Why don’t younger women see what Kath Pollitt is described as articulating? That is,

“The hysterical insults flung at Hillary Clinton are just a franker, crazier version of the everyday insults — shrill, strident, angry, ranting, unattractive — that are flung at any vaguely liberal mildly feminist woman who shows a bit of spirit and independence,” she [Pollitt] wrote, “who puts herself out in the public realm, who doesn’t fumble and look up coyly from underneath her hair and give her declarative sentences the cadence of a question.”

“Every woman I know who calls herself a feminist, or is even just doing well, especially in a field in which men also contend,” Ms. Pollitt wrote, “deals with some version of this.”

We’re offered a dismal explanation:

Noreen Malone on The XX Factor, the Slate magazine blog written by women wrote] “The most powerful people in the world are old white men and pretty young women.”

“During my supposedly post-feminist lifetime, the women who’ve created the biggest stir are the young women who’ve ruined the careers of powerful old men,” she wrote.

Some power.

6 thoughts on ““Postfeminism and Other Fairy Tales”

  1. Our culture definitely discourages women from independence. Although, I don’t care much about the insults thrown at Hillary because she is a politician. You can’t throw too many insults at a politician, in my opinion. ;)

    Anyway, it would be nice if the younger generation recognizes the restrictiveness of gender roles in society and the unfair socioeconomic limitations put on women by our culture and other social institutions. I think they do not because the grade schools teach a very unrealistically positively patriotic view of the country. A book I like about that subject is “Lies My Teacher Told Me.”

    Anyway, I like the way Pollitt described it in the quote in your post: “…the everyday insults — shrill, strident, angry, ranting, unattractive — that are flung at any vaguely liberal mildly feminist woman who shows a bit of spirit and independence, who puts herself out in the public realm, who doesn’t fumble and look up coyly from underneath her hair and give her declarative sentences the cadence of a question.” It’s a shame that it’s true, but she explained it elegantly in my opinion.
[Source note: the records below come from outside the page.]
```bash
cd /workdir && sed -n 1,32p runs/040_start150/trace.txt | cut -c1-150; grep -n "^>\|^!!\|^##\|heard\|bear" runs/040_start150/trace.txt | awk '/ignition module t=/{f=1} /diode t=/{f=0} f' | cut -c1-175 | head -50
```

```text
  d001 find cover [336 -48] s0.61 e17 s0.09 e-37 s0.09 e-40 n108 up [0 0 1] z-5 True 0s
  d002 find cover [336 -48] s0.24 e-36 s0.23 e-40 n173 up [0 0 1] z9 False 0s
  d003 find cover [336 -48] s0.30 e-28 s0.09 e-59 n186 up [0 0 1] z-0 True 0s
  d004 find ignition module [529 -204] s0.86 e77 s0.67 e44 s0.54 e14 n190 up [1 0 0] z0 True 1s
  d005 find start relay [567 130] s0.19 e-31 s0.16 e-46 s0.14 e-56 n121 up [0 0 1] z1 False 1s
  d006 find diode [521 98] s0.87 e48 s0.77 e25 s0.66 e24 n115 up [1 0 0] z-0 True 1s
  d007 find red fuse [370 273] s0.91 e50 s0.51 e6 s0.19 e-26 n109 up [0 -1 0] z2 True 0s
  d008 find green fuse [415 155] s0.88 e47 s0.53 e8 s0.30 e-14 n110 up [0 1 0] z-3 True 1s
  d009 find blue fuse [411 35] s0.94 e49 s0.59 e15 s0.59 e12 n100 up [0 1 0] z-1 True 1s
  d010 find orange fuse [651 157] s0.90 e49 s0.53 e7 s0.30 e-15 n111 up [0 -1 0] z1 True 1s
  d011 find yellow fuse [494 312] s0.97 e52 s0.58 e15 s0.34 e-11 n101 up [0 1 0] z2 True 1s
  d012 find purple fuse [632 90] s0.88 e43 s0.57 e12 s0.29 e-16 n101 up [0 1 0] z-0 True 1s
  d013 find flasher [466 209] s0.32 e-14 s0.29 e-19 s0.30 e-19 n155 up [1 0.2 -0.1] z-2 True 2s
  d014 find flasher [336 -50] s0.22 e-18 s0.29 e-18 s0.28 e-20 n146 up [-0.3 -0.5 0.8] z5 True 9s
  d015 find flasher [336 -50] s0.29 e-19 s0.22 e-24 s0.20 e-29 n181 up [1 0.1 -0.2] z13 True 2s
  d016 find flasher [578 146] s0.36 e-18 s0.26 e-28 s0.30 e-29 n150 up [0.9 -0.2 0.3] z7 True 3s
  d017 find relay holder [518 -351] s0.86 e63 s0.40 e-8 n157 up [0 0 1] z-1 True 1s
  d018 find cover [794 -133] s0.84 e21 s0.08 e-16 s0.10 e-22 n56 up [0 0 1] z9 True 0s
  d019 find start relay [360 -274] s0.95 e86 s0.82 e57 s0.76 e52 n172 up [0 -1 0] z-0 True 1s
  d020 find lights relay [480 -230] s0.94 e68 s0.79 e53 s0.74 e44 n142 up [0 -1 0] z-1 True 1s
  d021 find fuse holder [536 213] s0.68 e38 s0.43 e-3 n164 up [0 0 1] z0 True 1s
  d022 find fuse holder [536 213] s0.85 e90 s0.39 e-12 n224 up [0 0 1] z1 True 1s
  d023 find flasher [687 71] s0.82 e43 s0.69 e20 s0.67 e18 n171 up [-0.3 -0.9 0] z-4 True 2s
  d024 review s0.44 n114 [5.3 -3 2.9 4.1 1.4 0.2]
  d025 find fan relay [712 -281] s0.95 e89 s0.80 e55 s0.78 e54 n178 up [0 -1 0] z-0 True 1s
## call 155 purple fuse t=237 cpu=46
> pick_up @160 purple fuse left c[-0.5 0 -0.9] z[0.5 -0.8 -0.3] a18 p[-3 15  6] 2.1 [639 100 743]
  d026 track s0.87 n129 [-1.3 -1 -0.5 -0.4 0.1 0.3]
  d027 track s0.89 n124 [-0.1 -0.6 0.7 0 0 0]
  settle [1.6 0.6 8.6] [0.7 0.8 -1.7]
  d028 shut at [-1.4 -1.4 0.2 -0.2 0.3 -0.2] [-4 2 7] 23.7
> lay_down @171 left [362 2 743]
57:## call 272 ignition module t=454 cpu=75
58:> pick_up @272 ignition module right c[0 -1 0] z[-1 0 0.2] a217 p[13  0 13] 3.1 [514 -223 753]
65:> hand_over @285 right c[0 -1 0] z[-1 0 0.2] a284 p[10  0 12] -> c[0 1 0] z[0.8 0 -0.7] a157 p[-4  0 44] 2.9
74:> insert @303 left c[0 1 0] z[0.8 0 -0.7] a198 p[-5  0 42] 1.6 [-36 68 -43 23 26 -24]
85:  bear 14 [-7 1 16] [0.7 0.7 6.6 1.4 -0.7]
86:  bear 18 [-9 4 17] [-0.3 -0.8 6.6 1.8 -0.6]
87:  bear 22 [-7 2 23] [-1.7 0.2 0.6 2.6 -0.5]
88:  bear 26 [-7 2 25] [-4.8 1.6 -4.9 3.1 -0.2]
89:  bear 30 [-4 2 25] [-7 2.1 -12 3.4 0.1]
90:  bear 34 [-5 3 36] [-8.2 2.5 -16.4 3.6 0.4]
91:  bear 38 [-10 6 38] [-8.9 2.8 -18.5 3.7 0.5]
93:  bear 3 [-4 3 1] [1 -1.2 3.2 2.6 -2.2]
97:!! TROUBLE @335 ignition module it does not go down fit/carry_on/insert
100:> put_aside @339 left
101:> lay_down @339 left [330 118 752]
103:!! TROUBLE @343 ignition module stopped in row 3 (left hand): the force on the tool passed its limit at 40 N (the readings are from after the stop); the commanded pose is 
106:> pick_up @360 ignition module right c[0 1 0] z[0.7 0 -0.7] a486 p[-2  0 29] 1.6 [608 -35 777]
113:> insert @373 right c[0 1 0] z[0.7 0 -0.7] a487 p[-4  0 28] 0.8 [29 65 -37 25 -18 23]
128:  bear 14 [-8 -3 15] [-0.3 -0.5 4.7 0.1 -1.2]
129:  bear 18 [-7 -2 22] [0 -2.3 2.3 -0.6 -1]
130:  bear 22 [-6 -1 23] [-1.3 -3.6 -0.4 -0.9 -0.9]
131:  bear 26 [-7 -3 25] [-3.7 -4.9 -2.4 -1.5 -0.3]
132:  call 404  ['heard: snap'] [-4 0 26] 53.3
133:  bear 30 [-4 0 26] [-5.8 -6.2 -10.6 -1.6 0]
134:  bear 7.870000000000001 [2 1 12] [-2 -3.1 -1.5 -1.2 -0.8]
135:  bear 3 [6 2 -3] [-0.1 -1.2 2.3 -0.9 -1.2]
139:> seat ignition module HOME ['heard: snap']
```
  2. Re-reading this post after reading about the lingerie superbowl makes me realize how much work we still have to do. Maybe it’s more difficult to mobilize if the discrimination isn’t as blatant anymore (though lingerie bowls seem rather sexist to me!). To quote from the NYT article: “But some also argue that the media is not as quick to recognize misogyny as it is to recognize racism. ‘The media is on eggshells about race, but has blinders on about sex and gender stereotyping,’ said Ms. Goldberg of Columbia.” How can we use all this to raise consciousness again and get through the complacency (of course, there are some positive signs that seem to point to some awakening in the younger generation…)?

  3. Thanks, Rachel. Great points. I’m not sure what to do, to be perfectly frank, but I think all of us together are taking action in a number of spheres, which is what is necessary. I don’t think it’s enough in the short term.

  4. Thoughtful insights. It is easy to forget about the struggles of the past and not fully appreciate how far we’ve come.

    One thing that I think is sort of cool, though…employment still has its discrimination, but women entrepreneurs are one of the largest groups opening up more small businesses than any other, worldwide. I run a blog that supports the female entrepreneur and the response has been tremendous. So, if the boys club won’t play, we’ll build a successful world anyway. :-) Power to the women!

    Vicki Flaugher

    p.s. I read recently where a huge majority of women believed in equal pay, access, etc. yet none of them wanted to be called a feminist. What’s up with that? Maybe we need to invent a new word to describe women who believe in equality, fairness, etc. Any suggestions?

  5. Vicki,
    Nice question about the term “feminist.” Given the effectiveness of the right wingers at villifying anything, I’m afraid a new term would soon carry the same negativity for a lot of women.